Donatella Versace: Ik vond de euforie in de mode terug
Door Anna Moldenhauer
Donatella Versace is een Italiaanse modeontwerpster en zakenvrouw. Ze is de zus van de in 1997 vermoorde modeontwerper Gianni Versace. Ze heeft nog een broer, Santo Versace. Al als klein meisje was ze een inspiratiebron voor haar 9 jaar oudere broer.
In een exclusief interview met Vogue vertelt Donatella Versace over haar leven, haar werk en haar liefde voor mode.
Vogue: Hoe was het om op te groeien met Gianni?
Donatella: Het was geweldig! Hij was mijn grote broer en hij beschermde me altijd. We waren erg close en ik keek altijd naar hem op.
Vogue: Wat heb je van hem geleerd over mode?
Donatella: Hij leerde me alles wat ik weet over mode. Hij was een genie en ik ben hem zo dankbaar voor alles wat hij me heeft geleerd.
Vogue: Hoe was het om Versace over te nemen na zijn dood?
Donatella: Het was erg moeilijk. Ik was nog niet klaar om het bedrijf over te nemen, maar ik wist dat ik het moest doen. Ik wilde zijn erfenis voortzetten.
Vogue: Wat was de grootste uitdaging waar je voor stond?
Donatella: De grootste uitdaging was om mezelf te bewijzen. Ik wilde niet dat mensen me alleen maar zagen als de zus van Gianni. Ik wilde mijn eigen stempel drukken op het bedrijf.
Vogue: Hoe heb je dat gedaan?
Donatella: Ik heb mezelf omringd met een getalenteerd team en ik heb hard gewerkt. Ik ben trouw gebleven aan de visie van Gianni, maar ik heb ook mijn eigen ideeën toegevoegd.
Vogue: Wat is je favoriete onderdeel van het werken in de mode?

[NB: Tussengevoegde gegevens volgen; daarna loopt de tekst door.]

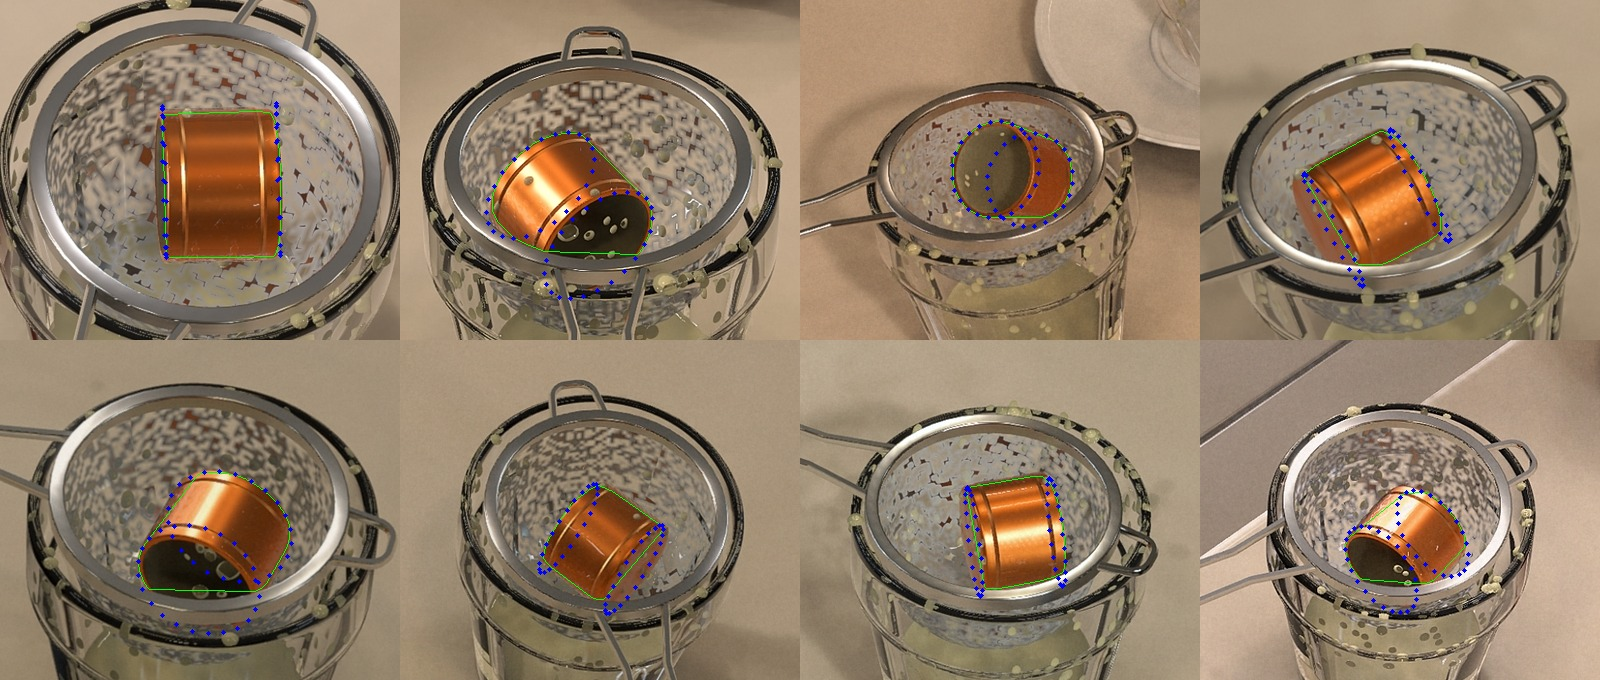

Donatella: Ik hou van het creatieve proces. Ik vind het geweldig om nieuwe collecties te ontwerpen en ik vind het geweldig om de kleren te zien die mensen dragen.
Vogue: Wat inspireert je?
Donatella: Ik word geïnspireerd door alles om me heen. Ik word geïnspireerd door kunst, door muziek en door mensen. Ik word geïnspireerd door het leven zelf.
Vogue: Wat is je advies voor jonge ontwerpers?
Donatella: Wees jezelf. Volg je eigen dromen en laat je niet door anderen vertellen wat je moet doen. Werk hard en geef nooit op.